Just like that, it’s decided, and we walk on. Steady footsteps that somehow start to match up with the rhythm of the music. The cold grows and the decline in the floor starts to increase. I ask Maze if she notices it, and she nods, but we don’t stop and she doesn’t say anything. It’s only after another hour of walking that I ask if we can sit for a moment. And it’s just when we sit down, backs against the cold steel of one side of the hall, brightly lit under the strange alien light, that blackness comes again. Just a second, a quick flicker like before, but really a moment longer, enough so that I can comprehend how total the darkness is.

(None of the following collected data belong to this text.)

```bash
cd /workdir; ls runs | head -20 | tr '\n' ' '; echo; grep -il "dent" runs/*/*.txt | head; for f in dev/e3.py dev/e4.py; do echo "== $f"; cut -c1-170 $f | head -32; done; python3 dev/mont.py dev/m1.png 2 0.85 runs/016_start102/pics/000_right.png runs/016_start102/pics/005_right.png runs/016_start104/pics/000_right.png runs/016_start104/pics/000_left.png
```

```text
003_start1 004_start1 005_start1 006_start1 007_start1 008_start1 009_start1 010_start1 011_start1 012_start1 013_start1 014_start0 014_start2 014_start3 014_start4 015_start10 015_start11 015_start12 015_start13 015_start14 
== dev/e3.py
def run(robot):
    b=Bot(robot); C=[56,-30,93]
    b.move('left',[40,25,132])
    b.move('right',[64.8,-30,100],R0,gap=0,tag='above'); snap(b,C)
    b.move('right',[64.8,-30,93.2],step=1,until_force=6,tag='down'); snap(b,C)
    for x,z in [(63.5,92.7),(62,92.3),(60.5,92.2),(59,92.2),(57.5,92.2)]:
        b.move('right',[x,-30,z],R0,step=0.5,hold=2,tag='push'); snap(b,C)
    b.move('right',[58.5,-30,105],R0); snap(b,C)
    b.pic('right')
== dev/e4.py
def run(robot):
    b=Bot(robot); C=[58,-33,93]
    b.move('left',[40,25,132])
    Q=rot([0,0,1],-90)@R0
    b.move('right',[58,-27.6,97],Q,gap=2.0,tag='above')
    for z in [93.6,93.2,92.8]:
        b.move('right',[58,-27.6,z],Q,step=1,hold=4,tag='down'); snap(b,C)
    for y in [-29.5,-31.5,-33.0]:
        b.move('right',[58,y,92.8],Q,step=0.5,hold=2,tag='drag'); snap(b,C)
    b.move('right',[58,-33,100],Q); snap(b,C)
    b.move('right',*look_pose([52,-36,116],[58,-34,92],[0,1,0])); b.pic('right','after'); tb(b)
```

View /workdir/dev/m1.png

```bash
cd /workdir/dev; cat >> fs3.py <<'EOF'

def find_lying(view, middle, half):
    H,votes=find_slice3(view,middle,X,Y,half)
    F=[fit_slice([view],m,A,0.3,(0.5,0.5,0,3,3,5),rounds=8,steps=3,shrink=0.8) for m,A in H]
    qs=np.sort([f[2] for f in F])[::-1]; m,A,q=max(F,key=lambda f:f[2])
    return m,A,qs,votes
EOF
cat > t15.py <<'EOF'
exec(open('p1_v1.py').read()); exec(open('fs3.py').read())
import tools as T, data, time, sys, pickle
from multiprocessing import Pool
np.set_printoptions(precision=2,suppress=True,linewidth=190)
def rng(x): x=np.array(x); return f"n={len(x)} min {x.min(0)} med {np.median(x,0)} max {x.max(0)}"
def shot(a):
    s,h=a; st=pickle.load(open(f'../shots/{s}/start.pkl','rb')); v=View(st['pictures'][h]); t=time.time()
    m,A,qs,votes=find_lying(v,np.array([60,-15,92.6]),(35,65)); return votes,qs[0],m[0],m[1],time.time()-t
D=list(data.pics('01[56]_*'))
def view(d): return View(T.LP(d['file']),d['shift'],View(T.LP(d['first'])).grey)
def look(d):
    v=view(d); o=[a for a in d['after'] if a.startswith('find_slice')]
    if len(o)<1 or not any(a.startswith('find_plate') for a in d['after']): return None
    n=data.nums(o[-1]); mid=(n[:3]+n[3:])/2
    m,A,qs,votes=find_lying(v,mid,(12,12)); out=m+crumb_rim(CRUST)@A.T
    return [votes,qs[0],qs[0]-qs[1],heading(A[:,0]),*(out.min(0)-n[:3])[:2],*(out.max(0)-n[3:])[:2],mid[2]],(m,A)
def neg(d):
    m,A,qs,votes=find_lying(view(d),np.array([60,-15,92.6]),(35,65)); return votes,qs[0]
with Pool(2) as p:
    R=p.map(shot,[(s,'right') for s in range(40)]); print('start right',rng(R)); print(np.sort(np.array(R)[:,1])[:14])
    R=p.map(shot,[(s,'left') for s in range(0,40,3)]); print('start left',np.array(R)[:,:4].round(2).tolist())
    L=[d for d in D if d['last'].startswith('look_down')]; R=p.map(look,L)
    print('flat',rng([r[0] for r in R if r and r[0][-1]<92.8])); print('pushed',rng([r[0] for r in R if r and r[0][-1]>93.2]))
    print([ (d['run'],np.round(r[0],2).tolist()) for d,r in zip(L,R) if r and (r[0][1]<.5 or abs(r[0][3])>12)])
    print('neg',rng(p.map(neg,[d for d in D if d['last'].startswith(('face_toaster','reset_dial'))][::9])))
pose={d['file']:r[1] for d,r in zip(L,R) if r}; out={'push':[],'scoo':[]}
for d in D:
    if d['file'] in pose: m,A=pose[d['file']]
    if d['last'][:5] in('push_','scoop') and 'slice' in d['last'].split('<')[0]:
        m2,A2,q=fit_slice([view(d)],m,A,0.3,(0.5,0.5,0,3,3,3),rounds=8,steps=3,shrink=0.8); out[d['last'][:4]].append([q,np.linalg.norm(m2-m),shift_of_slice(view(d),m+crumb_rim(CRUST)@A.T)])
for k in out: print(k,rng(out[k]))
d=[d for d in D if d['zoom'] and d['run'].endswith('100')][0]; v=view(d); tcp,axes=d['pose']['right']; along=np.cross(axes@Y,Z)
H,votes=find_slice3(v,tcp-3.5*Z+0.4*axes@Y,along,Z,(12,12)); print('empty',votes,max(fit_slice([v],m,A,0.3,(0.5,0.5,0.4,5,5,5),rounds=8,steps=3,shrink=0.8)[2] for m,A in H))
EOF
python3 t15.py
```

            “Shit,” I say. “What the hell is doing that?”

            As if in response to my fear, the lights flicker again, just as quickly off and then on, followed by three successive flickers. Each darkness comes with a quick cut in the music, total and utter silence to match the black. When the orange light comes on after the last flicker, there’s something wrong—and then I realize what it is: it’s as if the light is dimmer, weaker somehow.

            “It’s darker,” she says. “I think it’s losing power. The lights.” And then, as quickly as the whole interruption happened, the full brightness returns.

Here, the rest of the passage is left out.